Nakamura Messenger and Snide will personally travel to Japan in December 2021 to return a NASA sample to Johnson.

New labs for little work

In Houston, the two scientists and their team will go to work inside the new lab. They hope that the sample taken from the agency JAXA will yield big discoveries despite its possible small size: perhaps only 10 milligrams of asteroid material. In contrast, the OSIRIS-REx spacecraft collected at least an ounce (60 grams) of asteroid Benno’s surface material.

Hayabusa2 researchers expect to see a mixture of organic compounds, carrier water, and minerals that will give them much research and understanding.
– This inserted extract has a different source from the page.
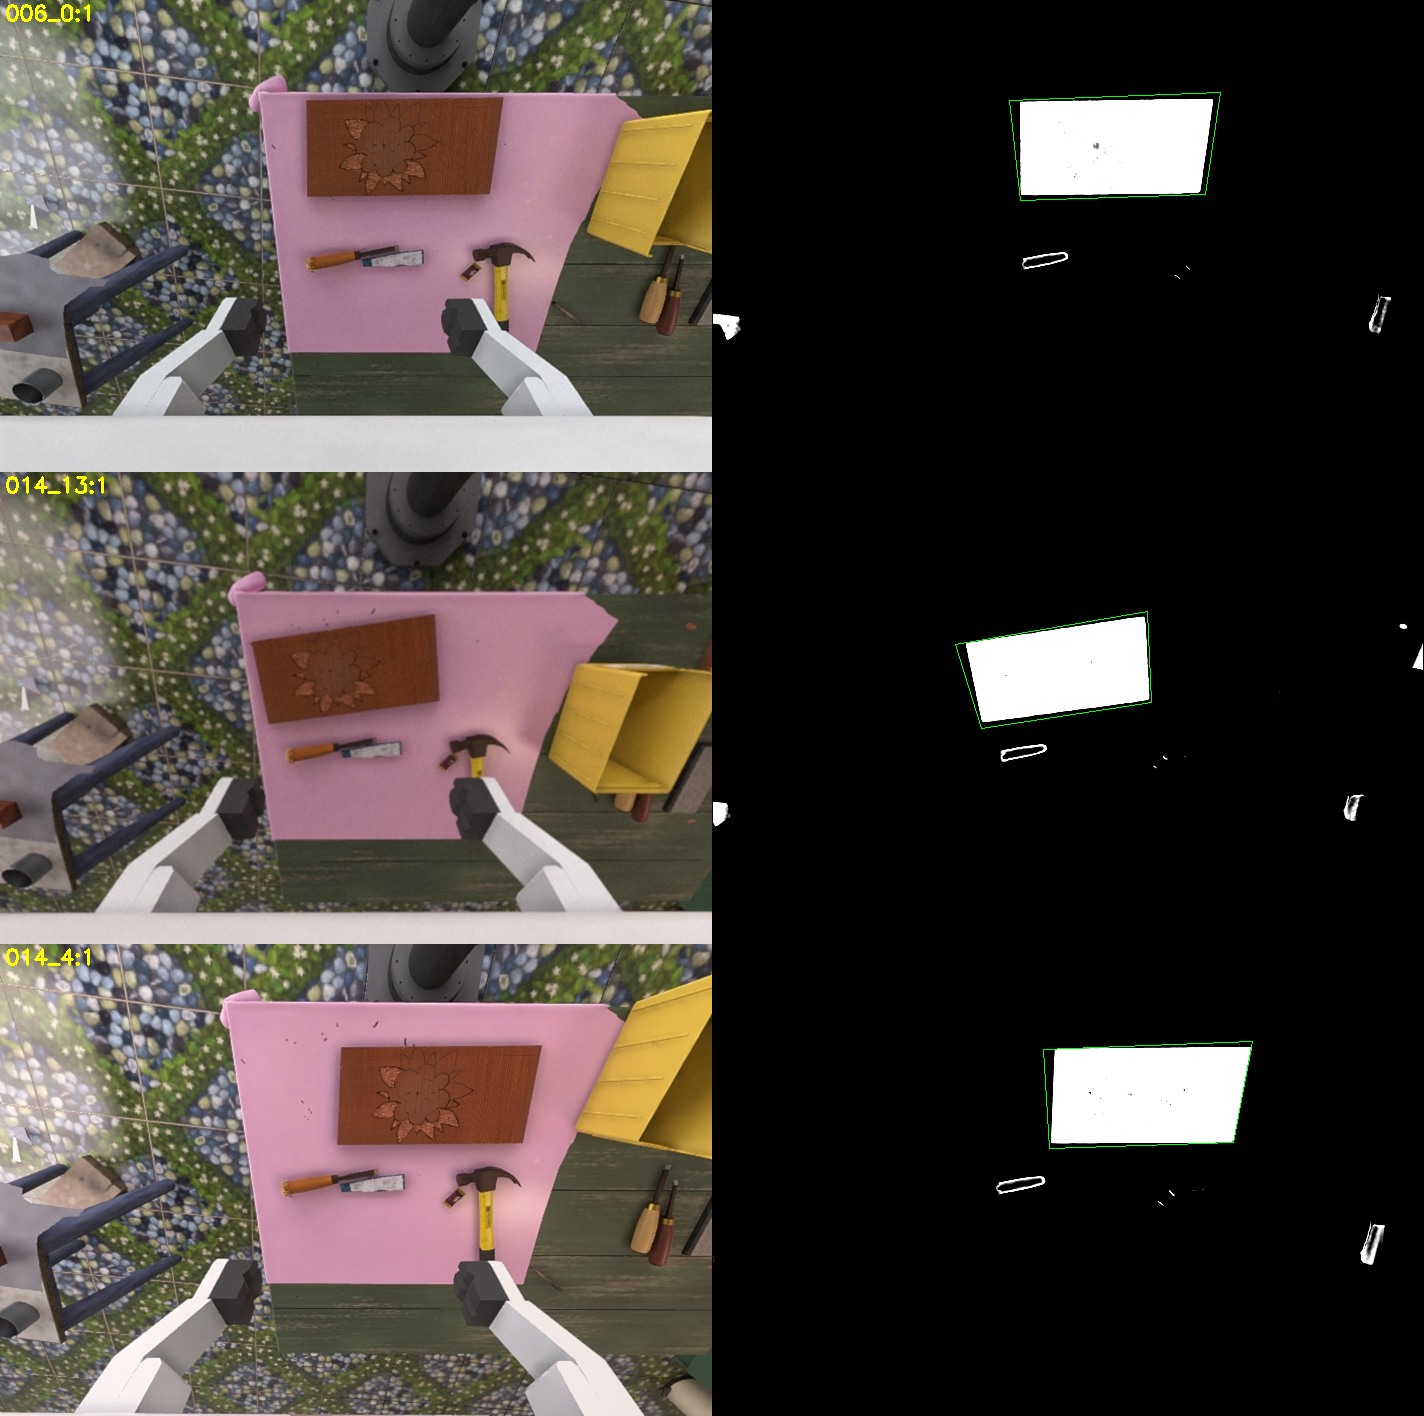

Snead leads the effort to work with the individual parts of the sample, many of which will be microscopic and many times smaller than a human hair.

“Right now, we’re experimenting with how to deal with small particles and metal grains with bulky gloves that reach into closed metal and glass boxes,” Snead says. “The boxes are filled with nitrogen to prevent the samples from interacting with the water and air, but that also means that they are very dry and static electricity has become an issue.”

Another important preparatory work for Snead includes developing a joystick device that uses miniature mechanical tools to capture and work with small asteroid particles.

Sharing with others

When analyzing, describing, and indexing the sample, the ARES team will be one of the first to study material from Ryugu. But their work will also enable other qualified scientists to conduct their own research.

ARES scientists and researchers from around the world will be applying to conduct their own studies of the Ryugu sample for decades to come. When they do so, Nakamura-Messenger and Snead will work with researchers to expertly select, prepare, and deliver portions of the sample for their studies. Once the scientists have finished with the material, they’ll return it to Johnson, where ARES staff will keep detailed records of where it went and the analyzes that were done with it before passing the material back on to more researchers.

For Nakamura-Messenger, Snead, and scientists around the world, it’s over waiting to study a sample Ryugu first-hand. Soon, they will have the opportunity to personally study its structure and chemistry in ways that were previously impossible. Let the discoveries begin!